Bhat Rohit, Adam Amna T, Lee Jungeun Jasmine, Gasiewicz Thomas A, Henry Ellen C, Rotella David P
Department of Chemistry and Biochemistry, Montclair State University, Montclair, NJ 07043, United States.
Department of Environmental Medicine, University of Rochester Medical Center, Rochester, NY 14642, United States.
Bioorg Med Chem Lett. 2014 May 15;24(10):2263-6. doi: 10.1016/j.bmcl.2014.03.088. Epub 2014 Apr 4.

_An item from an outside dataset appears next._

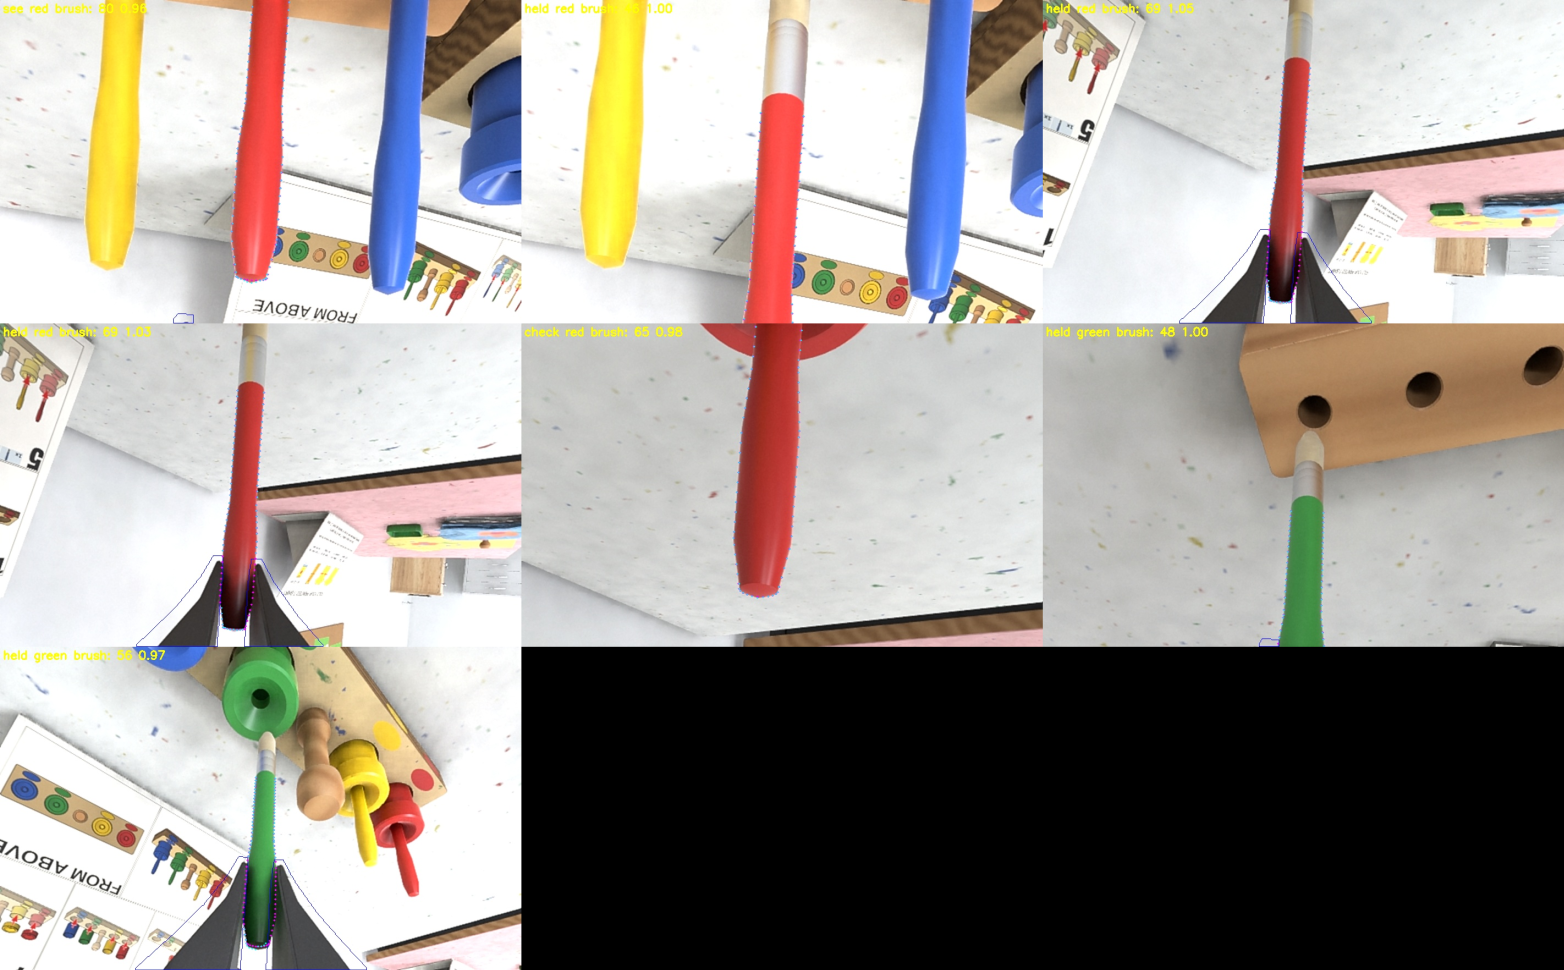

(-)-Epigallocatechin gallate (EGCG) is the major flavonoid of green tea and has been widely explored for a range of biological activities including anti-infective, anti-inflammatory, anti-cancer, and neuroprotection. Existing structure-activity data for EGCG has been largely limited to exploration of simple ethers and hydroxyl deletion. EGCG has poor drug-like properties because of multiple phenolic hydroxyl moieties and a metabolically labile ester. This work reports a substantial expansion of structure-activity understanding by exploring a range of semi-synthetic and synthetic derivatives with ester replacements and variously substituted aromatic and alicyclic groups containing more drug-like substituents. Structure-activity relationships for these molecules were obtained for Hsp90 inhibition. The results indicate that amide and sulfonamide linkers are suitable ester replacements. Hydroxylated aromatic rings and the cis-stereochemistry in EGCG are not essential for Hsp90 inhibition. Selected analogs in this series are more potent than EGCG in a luciferase refolding assay for Hsp90 activity.
(-)-表没食子儿茶素没食子酸酯(EGCG)是绿茶中的主要黄酮类化合物,已被广泛研究其一系列生物活性,包括抗感染、抗炎、抗癌和神经保护作用。现有的EGCG结构-活性数据在很大程度上局限于对简单醚类和羟基缺失的探索。由于多个酚羟基部分和代谢不稳定的酯,EGCG具有较差的类药性质。这项工作通过探索一系列具有酯替代物以及含有更多类药取代基的各种取代芳香族和脂环族基团的半合成和合成衍生物,报告了对结构-活性理解的大幅扩展。获得了这些分子对热休克蛋白90(Hsp90)抑制的构效关系。结果表明,酰胺和磺酰胺连接体是合适的酯替代物。EGCG中的羟基化芳香环和顺式立体化学对于Hsp90抑制并非必不可少。在用于Hsp90活性的荧光素酶重折叠试验中,该系列中选定的类似物比EGCG更有效。